Plus de cinquante ans qu’elle n’a avalé aucune nourriture terrestre, disent ses proches. Plus de cinquante ans qu’elle revit chaque semaine les affres de la crucifixion ; plus de cinquante ans qu’elle reçoit sans relâche une foule de visiteurs et les écoute. Ils seront des milliers de fidèles à l’accompagner en sa dernière demeure.

Pourtant si la notoriété de Marthe était grande, rares sont les personnes qui la connaissaient vraiment, très discrète, elle ne parlait jamais d’elle. Âme profondément mystérieuse faite à la fois de souffrance et de paix, de solitude et de générosité, d’ombre et de lumière. La passion qu’elle a vécu si douloureusement dans son corps ne doit pas occulter son extraordinaire  capacité à soulager les peines de ses visiteurs, à les inonder de sa foi jusqu’à susciter de nombreuses vocations.

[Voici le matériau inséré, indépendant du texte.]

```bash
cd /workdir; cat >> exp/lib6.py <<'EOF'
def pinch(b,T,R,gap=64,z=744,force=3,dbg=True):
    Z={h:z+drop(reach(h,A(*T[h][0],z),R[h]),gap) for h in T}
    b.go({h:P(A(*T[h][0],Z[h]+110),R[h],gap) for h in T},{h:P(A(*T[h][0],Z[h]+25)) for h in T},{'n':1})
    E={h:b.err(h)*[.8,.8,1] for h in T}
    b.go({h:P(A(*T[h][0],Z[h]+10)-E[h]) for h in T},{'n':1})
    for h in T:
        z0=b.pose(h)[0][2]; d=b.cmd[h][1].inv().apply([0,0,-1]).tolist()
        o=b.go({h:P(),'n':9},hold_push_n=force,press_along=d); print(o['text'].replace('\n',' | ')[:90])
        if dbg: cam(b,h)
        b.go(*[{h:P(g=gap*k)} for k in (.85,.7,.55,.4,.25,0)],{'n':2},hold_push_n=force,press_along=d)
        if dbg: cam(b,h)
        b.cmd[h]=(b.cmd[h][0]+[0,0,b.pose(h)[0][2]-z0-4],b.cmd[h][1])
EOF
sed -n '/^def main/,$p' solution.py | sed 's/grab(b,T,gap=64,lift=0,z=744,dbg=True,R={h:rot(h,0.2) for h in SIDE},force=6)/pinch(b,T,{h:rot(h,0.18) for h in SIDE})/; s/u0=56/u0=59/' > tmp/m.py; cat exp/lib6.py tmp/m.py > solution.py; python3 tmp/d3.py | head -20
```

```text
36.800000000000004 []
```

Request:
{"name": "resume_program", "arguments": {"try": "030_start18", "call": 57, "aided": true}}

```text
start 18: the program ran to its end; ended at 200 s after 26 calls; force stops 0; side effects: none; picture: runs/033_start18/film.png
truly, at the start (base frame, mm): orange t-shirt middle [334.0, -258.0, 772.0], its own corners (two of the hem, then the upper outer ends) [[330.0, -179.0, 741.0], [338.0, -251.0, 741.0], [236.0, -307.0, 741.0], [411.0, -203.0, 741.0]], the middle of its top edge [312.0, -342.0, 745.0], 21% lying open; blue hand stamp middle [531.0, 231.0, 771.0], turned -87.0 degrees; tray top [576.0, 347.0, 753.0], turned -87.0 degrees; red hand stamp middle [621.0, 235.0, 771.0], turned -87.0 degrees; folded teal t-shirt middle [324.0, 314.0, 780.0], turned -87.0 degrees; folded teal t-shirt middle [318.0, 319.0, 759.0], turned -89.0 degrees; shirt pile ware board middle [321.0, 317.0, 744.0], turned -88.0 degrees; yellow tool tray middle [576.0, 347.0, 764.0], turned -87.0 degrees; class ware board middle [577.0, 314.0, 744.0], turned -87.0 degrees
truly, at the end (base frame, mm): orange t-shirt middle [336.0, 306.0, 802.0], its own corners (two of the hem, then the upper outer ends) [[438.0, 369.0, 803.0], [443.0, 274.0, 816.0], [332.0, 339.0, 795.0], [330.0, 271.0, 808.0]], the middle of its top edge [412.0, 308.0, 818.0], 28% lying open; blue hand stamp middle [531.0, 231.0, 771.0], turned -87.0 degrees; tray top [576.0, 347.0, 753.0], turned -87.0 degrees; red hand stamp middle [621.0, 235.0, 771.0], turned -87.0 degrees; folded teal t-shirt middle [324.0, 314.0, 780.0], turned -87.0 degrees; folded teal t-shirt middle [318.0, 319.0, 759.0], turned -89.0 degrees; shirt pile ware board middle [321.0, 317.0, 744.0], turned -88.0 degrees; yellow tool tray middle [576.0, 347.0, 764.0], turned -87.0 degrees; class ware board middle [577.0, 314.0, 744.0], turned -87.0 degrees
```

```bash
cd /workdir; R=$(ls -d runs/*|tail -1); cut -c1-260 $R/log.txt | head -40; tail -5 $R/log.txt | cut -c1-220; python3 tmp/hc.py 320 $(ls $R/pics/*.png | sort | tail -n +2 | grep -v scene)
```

Les démarches en vue de sa béatification ont commencé en 1986. Plus de dix-sept mille pages rédigées lors de la Commission d’Enquête ont été transmises à Rome  en 1996. La décision finale n’a pas été prise à ce jour. Les Saint-Thomas, sceptiques, y voient la démonstration évidente de l’embarras de l’Église ; les convaincus, au contraire, sont persuadés que les longues années de ce procès aboutiront à la béatification de Marthe, la suppliciée de Dieu.

[1] Jean Guitton : 1901-1981 membre de l’Académie française, ami personnel de Paul VI.